Monstruosas biografías

Gustavo D. Perednik

Acerca de Noam Chomsky y sus paralelos

Avram Noam Chomsky (1928)

Un dilema que se presenta al denunciar las lacras contemporáneas es cómo entrar en el detalle de sus culpables. No despierta grandes polémicas la denuncia del totalitarismo o de la violación a los derechos humanos, pero se cae en los riesgos de ser políticamente incorrecto en la medida en que se da cuenta de los malhechores y sus cómplices.

Quienes con frecuencia pueden salvar ese escollo son quienes, provenientes de la izquierda militante, la han abandonado y terminaron por oponerse a la ideología a la que sirvieron. Este despertar impide que se les endilgue una idiosincrática mala predisposición, ya que su crítica se fundamenta, más que en otras fuentes, en un profundo conocimiento interior de las fallas y contradicciones que aquejan a las ideologías contemporáneas que han fracasado estrepitosamente.

En ese contexto, un grupo de intelectuales franceses que abandonaron su militancia izquierdista a partir del 11S, se unieron en el llamado Círculo de la Oratoria que, desde 2006, publica El mejor de los mundos. Se autodefinen como anti-totalitarios y, debido a que justiprecian la enorme peligrosidad del islamismo radical y se oponen a la habitual judeofobia de los medios europeos, son frecuentemente descalificados por pro-norteamericanos.

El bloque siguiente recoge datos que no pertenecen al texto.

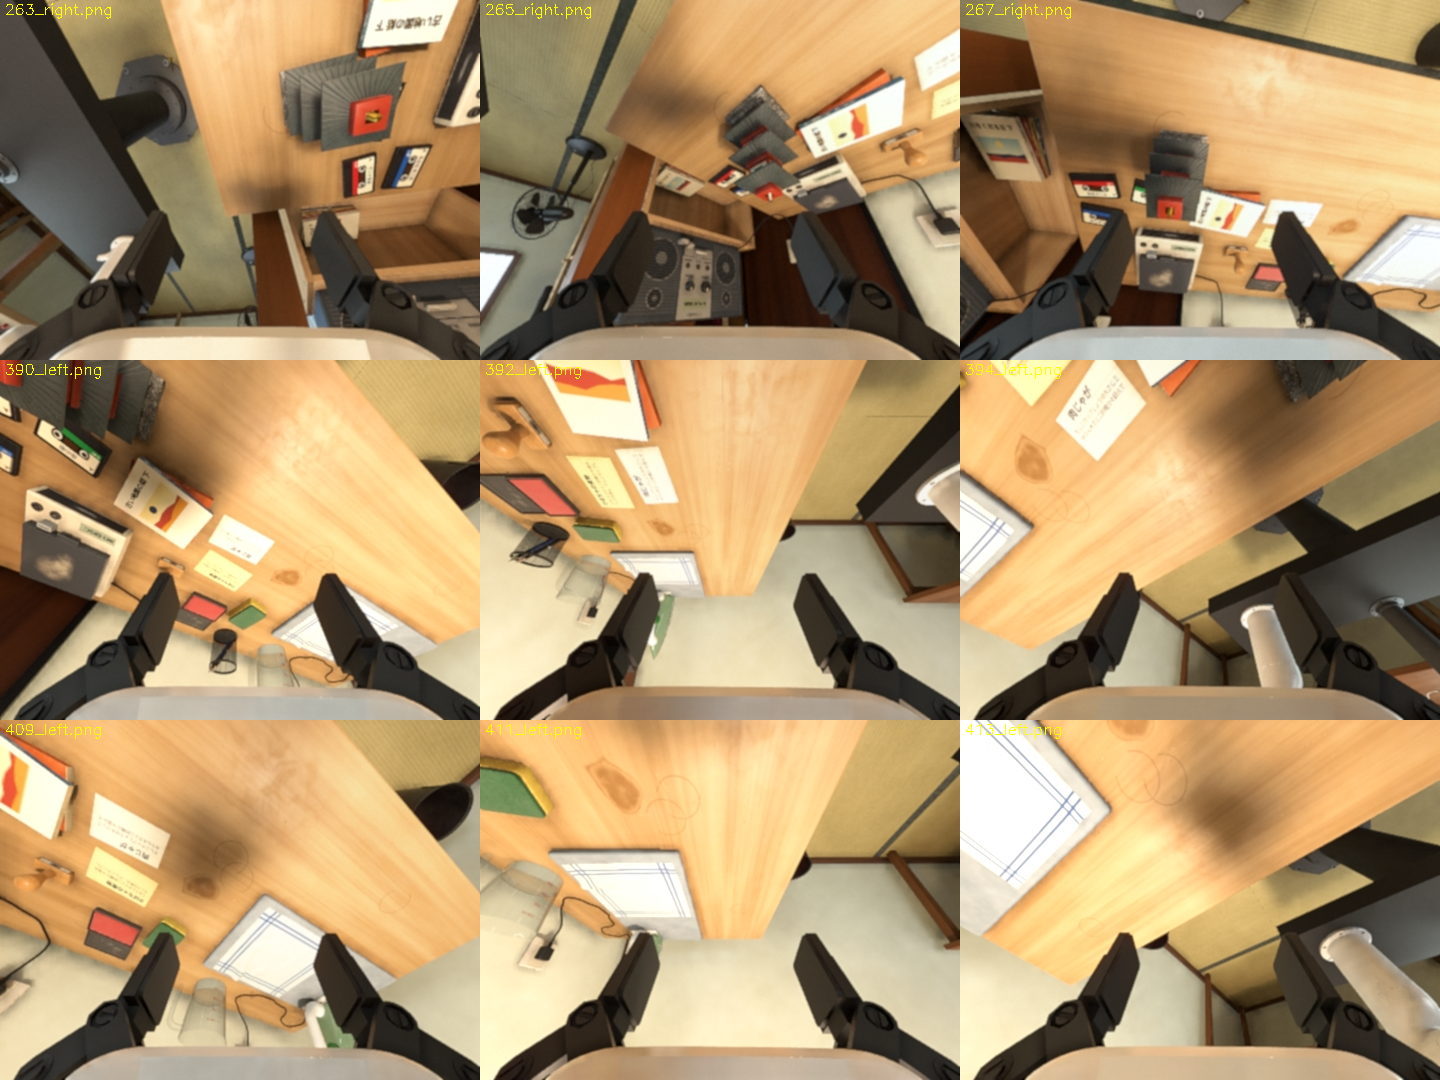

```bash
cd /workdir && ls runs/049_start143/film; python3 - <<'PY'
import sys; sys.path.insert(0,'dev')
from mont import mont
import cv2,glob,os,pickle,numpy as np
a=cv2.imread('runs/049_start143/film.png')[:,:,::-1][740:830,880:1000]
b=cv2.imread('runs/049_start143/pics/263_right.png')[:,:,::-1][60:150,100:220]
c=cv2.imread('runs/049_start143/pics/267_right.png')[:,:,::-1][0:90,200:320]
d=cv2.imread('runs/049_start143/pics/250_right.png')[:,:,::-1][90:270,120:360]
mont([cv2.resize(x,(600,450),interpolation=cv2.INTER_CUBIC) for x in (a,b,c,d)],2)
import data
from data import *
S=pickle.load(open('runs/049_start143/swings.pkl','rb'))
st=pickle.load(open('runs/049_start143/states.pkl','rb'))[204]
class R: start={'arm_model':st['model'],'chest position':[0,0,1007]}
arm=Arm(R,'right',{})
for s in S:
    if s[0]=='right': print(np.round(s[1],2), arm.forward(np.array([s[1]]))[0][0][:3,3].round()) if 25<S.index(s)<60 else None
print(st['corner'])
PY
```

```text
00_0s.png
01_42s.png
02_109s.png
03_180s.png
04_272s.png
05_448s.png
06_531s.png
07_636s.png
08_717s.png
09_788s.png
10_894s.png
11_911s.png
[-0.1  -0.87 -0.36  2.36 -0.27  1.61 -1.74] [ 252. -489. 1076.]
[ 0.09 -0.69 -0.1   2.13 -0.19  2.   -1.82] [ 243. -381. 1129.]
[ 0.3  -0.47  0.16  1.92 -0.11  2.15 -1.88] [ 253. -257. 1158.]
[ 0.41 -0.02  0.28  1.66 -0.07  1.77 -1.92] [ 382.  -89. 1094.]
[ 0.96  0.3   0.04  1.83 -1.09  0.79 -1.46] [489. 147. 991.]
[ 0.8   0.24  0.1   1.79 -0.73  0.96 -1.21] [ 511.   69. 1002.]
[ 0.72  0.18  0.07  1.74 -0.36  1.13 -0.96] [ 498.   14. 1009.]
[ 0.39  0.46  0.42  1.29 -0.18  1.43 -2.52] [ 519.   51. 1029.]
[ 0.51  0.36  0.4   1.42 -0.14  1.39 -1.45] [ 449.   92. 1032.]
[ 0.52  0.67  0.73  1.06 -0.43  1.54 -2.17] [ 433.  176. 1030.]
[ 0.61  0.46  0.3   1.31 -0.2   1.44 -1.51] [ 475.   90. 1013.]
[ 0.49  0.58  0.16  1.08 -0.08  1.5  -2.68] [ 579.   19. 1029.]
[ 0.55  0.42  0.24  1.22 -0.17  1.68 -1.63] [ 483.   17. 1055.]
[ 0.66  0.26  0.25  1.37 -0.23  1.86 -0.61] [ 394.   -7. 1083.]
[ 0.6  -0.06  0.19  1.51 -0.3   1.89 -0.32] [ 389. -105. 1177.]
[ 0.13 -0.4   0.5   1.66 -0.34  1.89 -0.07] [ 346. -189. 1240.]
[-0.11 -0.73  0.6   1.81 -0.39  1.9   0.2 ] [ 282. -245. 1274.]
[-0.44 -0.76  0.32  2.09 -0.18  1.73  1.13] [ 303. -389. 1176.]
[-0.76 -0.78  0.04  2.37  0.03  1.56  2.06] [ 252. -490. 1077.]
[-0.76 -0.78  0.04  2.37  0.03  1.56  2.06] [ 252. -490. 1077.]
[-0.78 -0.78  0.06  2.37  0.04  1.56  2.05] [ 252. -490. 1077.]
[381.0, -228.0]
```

Su mentor, el periodista Michel Taubmann, reconoció el aventurerismo utópico de la izquierda en la que geminó, y publicó varios libros sobre el verdadero enemigo del progreso y la prosperidad: el régimen de los ayatolás en Irán. Destacan La bomba y el Corán (2008) e Historia secreta de la revolución iraní (2009).

El primero es una biografía de Mahmud Ahmadineyad que describe descarnadamente a un torturador y asesino que se ha metamorfoseado en presidente de la cuarta potencia petrolera mundial. El libro incluye el dato de que a Ahmadineyad se le conoce como «acheveur», que en francés significa quien da el tiro de gracia a sus numerosas víctimas agonizantes.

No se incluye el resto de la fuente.